Kevin’s Hot Music Picks For Audiophiles

If you’re a lover of music of all kinds like me, you often find yourself looking for new groups that sound like others you usually listen to, and some that don’t.  Well today I have two recommendations for you, one that may be similar to some of your past listens, and one that is likely completely different from anything you’ve heard in the past.  While they may not be new groups, they are likely new to you, and I can guarantee, well worth the listen.

Black Pistol Fire

If I were to tell you there was another two person band on the scene, a la The Black Keys or the White Stripes, you might say, oh not another one.  But while Black Pistol Fire is a guitar and drum duo much in the same mold of those others, they bring an energy, innovation, and fury unlike almost anything else out there.  The group combines hard rock with a bluesy music festival aesthetic, resulting in truly great tracks like “Hipster Shakes,” “Suffocation Blues” and piping hot “Crows Feet.”

Lead guitarist/vocalist Kevin McKeown could be shooting lightning from his guitar strings with the amount of sheer power he pounds out.  Meanwhile, Drummer Eric Owens is about as close to an ape man as you can come, constantly shirtless and all flailing arms and hair, pounding out a driving beat that perfectly accompanies McKeown’s talented guitar playing.  The two have such a bold and complex sound that you often find yourself wondering how it is only a two piece band.

While these guys are one of my new absolute favorites, and a constant in my playlists, to truly enjoy them they must be experienced live.  Black Pistol Fire has put in the long hours working the festival circuits and constantly performing live, taking time to hone their craft in a way that is not seen as often anymore in the age of singles.  I recently had the pleasure to see them perform at Bottom of the Hill in San Francisco CA.  Seeing these guys takes you back to the mythical age of rock gods, jumping across the stage, and sometimes off it, to perform from in the crowd, McKeown is constantly in motion.  More than anything else you can see that these two were born to perform, and that a stage is their true home.

Their most recent album, Deadbeat Graffiti is available now for download, and on vinyl for those of you into that sort of thing.  The new album shows that BPF is not only continuing to pump out powerful ripping sounds, but also continuing to hone their craft, fine tuning their signature sound in ways that show great promise for their future.


And now for something completely different.  Tinariwen has been around for over 20 years, and even won a Grammy in 2012 for their album Tassili.  The group is composed of Tuareg musicians from Mali, who met when they were involuntarily pressed into military service by Muhammar Qaddafi.  The group began playing in military camps, and soon traded in their traditional instruments for electric guitars and amplifiers.

The sound of Tinariwen is hard to describe to someone who hasn’t listened to it, but it is reminiscent of sufi mysticism and western rock and roll, bound together by the universal language of rhythm and soul.  It sounds all at once tribal and organic, while also being worldly, as though, even without understanding the words one can relate to the emotions being expressed.  A rolling beat underlies their songs, with an earthy, windy sound quality, combined with truly talented musicians playing with the unique style of the self taught musician.
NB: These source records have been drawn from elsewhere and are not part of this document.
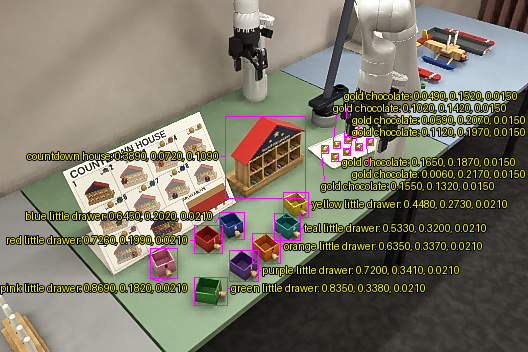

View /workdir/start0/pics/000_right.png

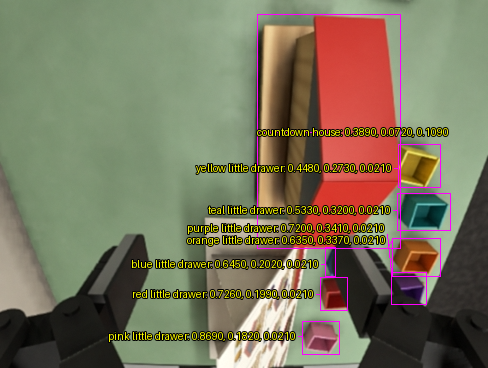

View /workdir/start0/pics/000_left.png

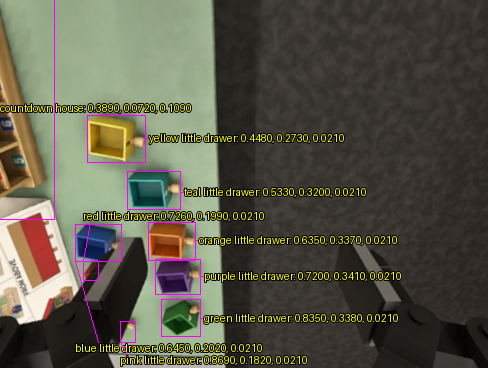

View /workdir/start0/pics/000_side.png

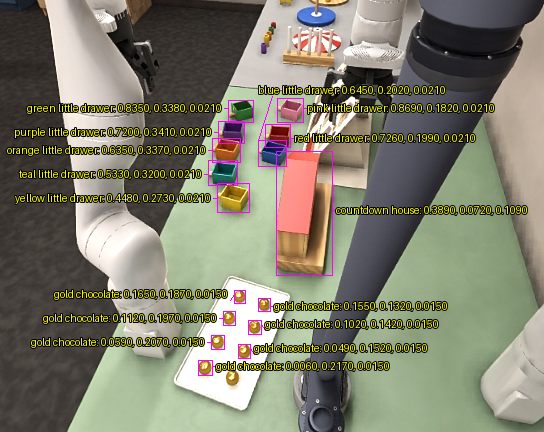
The group primarily sings in their native language Tamashek, a lyrical and beautiful language that evokes imagery of the desert that is so often their subject.  Their music has been banned in Mali and much of the region on and off for decades due to the rebellious nature of their lyrics.  Tinariwen is true rebel music, inspired by the struggle of the Tuareg people and the violent oppression that has dominated their homeland for much of the musicians’ lives.  It is the punk rock of sub-Saharan Africa.

Tinariwen’s most recent album, Elwan reflects the recent struggles of the region, with military leaders and Islamic radicals fighting for control.  The highlight of the new album is the song “Sastanaqqam” a song of the desert, and a longing to return.  Indeed the album represents a longing to return home, since due to political unrest in their homeland this album was recorded in Joshua Tree and Algeria.  The band actually records in the desert, bringing along hundreds of pounds of gear, powered by generators, and recording in tents.

Tinariwen is a must listen for anyone who enjoys broadening their horizons, and a worthwhile branch into world music.  The style bridges multiple genres and can truly be considered music of the world.